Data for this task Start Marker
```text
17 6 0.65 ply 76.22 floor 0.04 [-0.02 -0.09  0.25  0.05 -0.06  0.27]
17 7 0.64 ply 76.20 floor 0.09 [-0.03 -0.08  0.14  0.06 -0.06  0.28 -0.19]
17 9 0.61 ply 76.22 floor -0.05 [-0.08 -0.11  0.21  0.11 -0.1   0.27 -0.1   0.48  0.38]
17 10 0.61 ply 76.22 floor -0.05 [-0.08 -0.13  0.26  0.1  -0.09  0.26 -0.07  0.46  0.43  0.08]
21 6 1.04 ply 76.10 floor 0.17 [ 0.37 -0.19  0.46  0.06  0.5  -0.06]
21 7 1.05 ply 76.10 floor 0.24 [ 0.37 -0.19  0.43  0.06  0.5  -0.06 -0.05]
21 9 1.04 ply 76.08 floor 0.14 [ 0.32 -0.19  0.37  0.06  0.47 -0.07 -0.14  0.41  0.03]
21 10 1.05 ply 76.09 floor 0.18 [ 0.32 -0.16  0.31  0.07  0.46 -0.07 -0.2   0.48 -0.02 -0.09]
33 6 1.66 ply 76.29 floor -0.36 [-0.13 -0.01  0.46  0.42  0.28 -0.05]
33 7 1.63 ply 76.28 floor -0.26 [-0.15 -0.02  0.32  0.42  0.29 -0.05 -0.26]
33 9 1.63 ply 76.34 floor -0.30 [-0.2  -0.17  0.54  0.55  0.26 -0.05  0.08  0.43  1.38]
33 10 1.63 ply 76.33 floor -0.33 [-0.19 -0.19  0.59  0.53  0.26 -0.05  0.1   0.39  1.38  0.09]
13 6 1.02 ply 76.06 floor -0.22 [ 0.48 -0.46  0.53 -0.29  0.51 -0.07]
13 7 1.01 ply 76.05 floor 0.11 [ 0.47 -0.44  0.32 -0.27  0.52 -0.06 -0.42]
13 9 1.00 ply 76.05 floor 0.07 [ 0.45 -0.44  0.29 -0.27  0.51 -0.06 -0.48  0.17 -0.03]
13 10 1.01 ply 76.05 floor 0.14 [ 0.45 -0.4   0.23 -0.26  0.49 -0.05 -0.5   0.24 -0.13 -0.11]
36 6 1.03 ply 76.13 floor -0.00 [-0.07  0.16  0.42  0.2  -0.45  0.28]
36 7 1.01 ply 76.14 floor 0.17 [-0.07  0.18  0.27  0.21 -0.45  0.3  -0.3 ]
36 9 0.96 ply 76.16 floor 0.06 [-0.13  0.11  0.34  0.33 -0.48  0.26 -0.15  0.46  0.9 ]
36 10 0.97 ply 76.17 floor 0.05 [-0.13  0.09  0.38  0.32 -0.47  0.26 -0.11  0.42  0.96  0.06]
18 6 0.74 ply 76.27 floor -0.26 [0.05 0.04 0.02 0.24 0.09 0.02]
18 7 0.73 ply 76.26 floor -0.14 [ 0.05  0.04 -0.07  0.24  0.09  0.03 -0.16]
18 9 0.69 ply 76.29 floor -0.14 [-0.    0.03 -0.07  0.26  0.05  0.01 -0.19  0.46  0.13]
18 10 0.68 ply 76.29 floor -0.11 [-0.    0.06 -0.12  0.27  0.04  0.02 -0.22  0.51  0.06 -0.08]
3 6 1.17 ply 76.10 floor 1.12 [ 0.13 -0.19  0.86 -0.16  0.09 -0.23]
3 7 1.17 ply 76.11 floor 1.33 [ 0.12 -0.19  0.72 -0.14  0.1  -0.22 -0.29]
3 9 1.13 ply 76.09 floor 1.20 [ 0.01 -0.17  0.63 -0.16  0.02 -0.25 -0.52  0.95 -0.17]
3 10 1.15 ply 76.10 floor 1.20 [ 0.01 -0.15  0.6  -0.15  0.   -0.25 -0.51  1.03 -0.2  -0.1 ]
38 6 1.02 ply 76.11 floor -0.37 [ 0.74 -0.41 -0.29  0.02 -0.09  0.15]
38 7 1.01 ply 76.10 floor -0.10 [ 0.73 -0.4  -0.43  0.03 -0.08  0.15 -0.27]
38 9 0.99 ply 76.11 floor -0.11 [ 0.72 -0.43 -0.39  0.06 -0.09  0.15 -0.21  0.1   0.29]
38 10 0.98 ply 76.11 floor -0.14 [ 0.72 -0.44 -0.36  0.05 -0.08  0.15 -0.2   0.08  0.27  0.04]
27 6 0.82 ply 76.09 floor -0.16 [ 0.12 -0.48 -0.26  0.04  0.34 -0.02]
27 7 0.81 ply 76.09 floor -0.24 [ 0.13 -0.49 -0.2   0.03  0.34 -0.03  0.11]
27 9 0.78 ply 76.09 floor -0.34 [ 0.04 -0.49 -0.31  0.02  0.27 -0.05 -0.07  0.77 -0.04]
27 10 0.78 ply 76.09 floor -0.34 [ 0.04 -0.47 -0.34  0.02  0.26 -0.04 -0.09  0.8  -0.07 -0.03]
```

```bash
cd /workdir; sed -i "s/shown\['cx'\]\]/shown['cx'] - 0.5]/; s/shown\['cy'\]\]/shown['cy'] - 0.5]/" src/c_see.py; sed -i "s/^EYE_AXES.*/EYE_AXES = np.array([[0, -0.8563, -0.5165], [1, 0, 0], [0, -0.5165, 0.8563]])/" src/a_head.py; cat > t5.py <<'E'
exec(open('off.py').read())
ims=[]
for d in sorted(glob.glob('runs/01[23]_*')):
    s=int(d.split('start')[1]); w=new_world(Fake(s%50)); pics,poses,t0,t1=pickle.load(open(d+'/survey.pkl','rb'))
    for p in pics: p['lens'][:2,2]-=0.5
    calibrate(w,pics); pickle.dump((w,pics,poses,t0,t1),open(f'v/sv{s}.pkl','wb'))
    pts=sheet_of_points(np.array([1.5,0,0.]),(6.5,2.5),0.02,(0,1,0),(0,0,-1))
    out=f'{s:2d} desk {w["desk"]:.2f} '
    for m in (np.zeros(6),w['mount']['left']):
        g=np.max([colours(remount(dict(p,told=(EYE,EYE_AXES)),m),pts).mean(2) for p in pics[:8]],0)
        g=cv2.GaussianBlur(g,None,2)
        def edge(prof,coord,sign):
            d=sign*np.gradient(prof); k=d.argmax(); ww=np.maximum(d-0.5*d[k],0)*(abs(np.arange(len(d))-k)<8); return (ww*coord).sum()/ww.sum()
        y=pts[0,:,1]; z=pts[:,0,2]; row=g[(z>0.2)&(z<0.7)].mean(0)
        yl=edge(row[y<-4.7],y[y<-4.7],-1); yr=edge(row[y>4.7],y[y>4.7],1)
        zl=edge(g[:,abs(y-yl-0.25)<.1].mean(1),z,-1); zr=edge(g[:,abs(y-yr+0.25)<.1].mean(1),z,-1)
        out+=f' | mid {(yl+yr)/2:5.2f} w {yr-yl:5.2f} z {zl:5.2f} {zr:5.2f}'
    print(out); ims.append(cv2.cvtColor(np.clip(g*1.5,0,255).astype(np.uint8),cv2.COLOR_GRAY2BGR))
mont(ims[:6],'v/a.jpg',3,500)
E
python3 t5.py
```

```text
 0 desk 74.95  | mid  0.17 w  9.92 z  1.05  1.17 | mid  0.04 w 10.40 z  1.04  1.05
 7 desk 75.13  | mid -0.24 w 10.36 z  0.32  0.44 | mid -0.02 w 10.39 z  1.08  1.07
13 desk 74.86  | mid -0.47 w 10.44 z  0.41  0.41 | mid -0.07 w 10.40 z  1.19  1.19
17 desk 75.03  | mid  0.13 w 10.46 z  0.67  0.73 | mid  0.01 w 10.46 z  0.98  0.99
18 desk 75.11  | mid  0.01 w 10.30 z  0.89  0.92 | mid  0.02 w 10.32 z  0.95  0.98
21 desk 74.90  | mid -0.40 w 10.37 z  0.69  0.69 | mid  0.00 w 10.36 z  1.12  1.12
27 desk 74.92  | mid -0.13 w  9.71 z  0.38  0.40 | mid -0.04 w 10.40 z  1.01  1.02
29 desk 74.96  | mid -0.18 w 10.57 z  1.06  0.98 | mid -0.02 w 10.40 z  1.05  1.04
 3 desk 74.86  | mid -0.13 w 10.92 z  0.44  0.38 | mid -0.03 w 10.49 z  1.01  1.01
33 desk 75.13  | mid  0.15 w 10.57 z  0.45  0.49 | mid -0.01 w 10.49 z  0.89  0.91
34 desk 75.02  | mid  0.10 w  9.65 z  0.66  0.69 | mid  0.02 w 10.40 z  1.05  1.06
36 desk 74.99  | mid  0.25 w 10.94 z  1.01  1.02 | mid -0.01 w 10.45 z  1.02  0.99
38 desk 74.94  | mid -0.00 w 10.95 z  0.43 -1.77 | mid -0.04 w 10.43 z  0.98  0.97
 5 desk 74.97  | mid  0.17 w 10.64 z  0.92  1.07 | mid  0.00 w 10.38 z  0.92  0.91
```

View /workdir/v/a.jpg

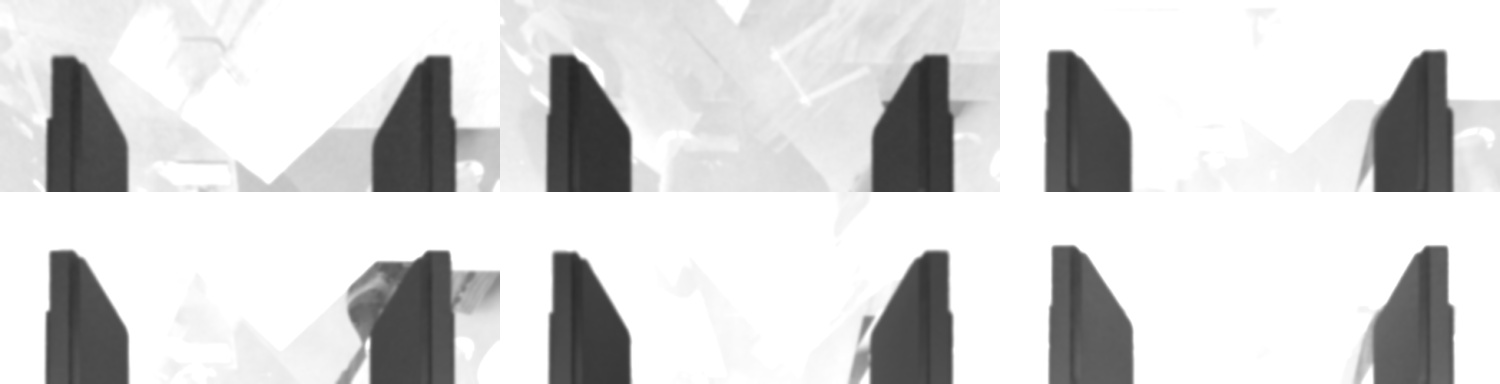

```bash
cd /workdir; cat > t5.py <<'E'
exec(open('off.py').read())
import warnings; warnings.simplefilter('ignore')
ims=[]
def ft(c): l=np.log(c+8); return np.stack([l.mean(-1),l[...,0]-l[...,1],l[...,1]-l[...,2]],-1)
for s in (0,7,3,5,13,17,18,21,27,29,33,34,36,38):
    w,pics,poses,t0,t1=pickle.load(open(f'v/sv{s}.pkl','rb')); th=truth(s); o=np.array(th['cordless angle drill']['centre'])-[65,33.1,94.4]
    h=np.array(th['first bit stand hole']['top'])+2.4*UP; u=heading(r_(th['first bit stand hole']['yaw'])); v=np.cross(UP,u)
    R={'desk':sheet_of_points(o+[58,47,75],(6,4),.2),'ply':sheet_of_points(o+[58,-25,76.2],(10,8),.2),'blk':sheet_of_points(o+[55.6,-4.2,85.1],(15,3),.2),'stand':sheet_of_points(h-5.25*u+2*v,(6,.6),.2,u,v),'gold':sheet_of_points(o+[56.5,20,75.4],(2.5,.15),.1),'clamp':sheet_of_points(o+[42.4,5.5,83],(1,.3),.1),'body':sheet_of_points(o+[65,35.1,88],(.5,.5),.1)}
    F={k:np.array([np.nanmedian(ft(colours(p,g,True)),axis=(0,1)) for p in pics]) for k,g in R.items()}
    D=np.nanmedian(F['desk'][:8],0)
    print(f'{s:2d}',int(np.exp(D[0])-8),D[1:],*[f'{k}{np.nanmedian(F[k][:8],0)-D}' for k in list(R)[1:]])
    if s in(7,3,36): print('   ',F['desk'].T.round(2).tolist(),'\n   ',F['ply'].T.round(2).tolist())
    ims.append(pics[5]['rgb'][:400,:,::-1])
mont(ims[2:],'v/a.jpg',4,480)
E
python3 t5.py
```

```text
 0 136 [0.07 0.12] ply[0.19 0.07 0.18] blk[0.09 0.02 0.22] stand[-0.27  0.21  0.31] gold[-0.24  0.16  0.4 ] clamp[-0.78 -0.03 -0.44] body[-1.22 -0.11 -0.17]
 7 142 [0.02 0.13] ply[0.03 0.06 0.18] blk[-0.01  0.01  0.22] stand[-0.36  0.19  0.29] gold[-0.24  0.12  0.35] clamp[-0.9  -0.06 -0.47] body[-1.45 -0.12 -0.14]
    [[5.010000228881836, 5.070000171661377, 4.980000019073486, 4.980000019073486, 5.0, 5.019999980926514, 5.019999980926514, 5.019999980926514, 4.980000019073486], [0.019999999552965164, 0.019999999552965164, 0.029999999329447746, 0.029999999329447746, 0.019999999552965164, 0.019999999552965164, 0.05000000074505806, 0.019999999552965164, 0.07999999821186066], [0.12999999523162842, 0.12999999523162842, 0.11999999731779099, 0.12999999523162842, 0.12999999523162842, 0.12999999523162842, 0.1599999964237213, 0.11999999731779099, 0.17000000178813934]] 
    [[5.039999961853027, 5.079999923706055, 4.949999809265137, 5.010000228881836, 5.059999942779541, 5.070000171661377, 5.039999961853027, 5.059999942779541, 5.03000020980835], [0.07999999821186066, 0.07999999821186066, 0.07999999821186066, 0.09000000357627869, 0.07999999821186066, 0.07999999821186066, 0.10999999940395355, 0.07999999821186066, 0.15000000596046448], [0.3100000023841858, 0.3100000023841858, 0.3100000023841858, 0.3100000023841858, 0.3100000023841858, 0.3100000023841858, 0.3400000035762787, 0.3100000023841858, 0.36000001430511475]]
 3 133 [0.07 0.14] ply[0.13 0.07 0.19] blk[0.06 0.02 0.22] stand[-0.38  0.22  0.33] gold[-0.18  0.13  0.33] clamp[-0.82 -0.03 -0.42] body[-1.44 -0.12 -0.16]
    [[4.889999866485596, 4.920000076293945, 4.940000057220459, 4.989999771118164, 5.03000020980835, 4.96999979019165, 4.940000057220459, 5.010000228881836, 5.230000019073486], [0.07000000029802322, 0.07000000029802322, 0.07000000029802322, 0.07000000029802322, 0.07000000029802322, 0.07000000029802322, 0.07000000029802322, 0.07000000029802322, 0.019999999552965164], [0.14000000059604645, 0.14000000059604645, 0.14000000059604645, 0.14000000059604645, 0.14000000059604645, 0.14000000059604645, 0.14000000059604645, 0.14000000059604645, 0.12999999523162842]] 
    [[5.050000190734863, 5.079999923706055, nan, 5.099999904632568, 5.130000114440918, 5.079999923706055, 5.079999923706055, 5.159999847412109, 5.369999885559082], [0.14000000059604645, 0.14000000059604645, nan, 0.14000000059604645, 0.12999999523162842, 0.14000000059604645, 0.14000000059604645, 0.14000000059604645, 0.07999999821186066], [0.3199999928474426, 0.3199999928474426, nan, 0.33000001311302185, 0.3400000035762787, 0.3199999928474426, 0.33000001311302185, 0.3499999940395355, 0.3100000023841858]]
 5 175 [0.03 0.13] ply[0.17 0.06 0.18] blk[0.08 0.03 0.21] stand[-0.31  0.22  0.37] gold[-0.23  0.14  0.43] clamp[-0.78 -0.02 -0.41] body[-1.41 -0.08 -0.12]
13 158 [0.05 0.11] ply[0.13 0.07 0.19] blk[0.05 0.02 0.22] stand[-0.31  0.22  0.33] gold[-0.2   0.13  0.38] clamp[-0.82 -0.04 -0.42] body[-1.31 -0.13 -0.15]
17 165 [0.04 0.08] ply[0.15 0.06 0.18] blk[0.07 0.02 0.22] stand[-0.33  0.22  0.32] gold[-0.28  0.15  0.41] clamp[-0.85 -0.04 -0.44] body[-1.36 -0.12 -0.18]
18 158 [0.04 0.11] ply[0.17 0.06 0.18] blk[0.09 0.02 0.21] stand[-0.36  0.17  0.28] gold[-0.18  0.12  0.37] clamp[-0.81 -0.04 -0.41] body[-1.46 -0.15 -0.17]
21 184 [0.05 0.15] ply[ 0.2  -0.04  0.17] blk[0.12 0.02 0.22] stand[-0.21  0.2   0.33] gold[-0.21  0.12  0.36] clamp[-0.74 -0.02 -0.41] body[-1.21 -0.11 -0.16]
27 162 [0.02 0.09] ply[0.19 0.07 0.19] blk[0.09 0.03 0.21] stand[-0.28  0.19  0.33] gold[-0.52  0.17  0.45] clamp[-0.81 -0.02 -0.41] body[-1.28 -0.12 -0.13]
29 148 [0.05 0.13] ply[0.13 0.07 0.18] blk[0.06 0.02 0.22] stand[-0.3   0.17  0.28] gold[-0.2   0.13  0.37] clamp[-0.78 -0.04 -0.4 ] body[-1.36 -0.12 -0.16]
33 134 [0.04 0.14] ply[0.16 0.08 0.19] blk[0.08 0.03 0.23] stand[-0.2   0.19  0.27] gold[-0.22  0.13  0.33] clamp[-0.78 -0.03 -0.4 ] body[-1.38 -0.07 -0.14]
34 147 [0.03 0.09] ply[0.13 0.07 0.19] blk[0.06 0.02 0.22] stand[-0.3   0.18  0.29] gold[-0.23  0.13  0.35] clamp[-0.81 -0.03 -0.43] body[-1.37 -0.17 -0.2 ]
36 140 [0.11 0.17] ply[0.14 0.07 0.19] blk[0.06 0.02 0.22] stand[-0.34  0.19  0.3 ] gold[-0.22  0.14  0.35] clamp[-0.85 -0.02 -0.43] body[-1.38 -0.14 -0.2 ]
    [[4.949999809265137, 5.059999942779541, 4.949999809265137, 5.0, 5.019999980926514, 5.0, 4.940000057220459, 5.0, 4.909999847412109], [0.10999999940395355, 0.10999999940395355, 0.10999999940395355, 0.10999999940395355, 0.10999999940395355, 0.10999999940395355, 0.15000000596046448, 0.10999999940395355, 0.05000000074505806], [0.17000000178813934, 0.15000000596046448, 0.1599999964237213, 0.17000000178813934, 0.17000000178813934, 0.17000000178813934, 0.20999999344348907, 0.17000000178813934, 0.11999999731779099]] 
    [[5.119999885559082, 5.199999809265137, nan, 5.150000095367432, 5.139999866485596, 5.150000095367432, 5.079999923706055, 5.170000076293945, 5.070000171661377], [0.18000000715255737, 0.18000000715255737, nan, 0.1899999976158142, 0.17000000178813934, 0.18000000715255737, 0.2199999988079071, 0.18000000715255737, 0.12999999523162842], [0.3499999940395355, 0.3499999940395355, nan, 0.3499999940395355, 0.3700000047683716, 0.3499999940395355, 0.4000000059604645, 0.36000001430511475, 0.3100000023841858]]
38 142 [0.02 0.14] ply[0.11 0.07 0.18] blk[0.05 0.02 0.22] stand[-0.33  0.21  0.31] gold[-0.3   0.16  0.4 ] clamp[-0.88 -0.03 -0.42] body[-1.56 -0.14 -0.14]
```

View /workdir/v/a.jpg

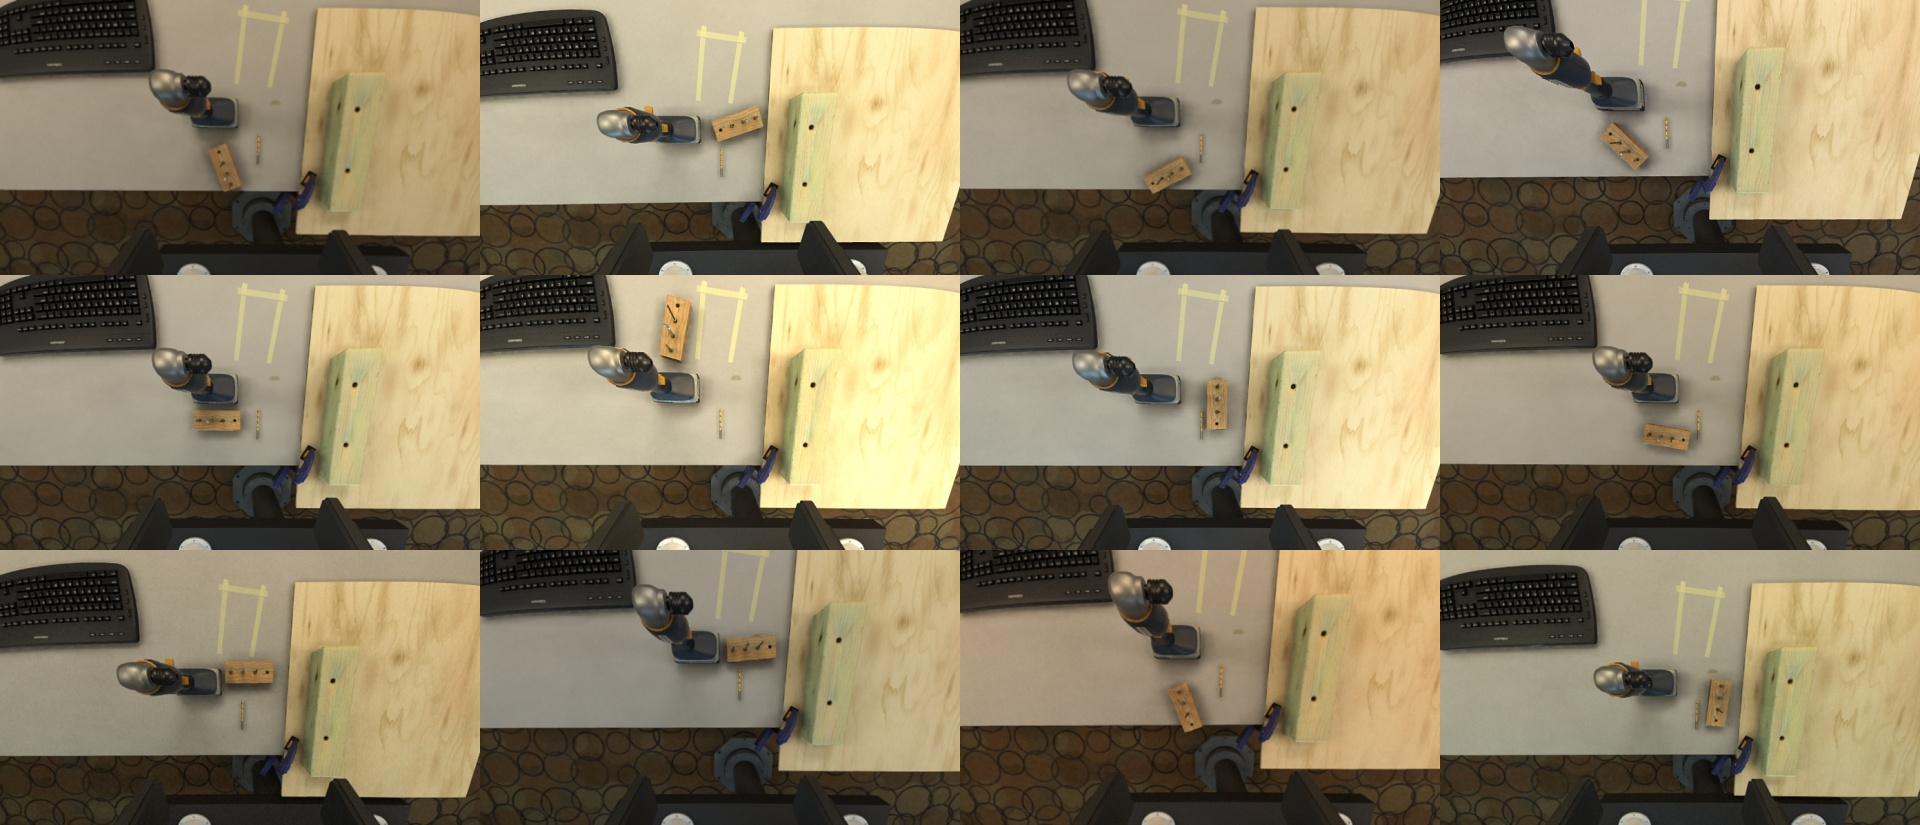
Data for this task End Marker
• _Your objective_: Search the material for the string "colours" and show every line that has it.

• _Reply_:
        g=np.max([colours(remount(dict(p,told=(EYE,EYE_AXES)),m),pts).mean(2) for p in pics[:8]],0)
    F={k:np.array([np.nanmedian(ft(colours(p,g,True)),axis=(0,1)) for p in pics]) for k,g in R.items()}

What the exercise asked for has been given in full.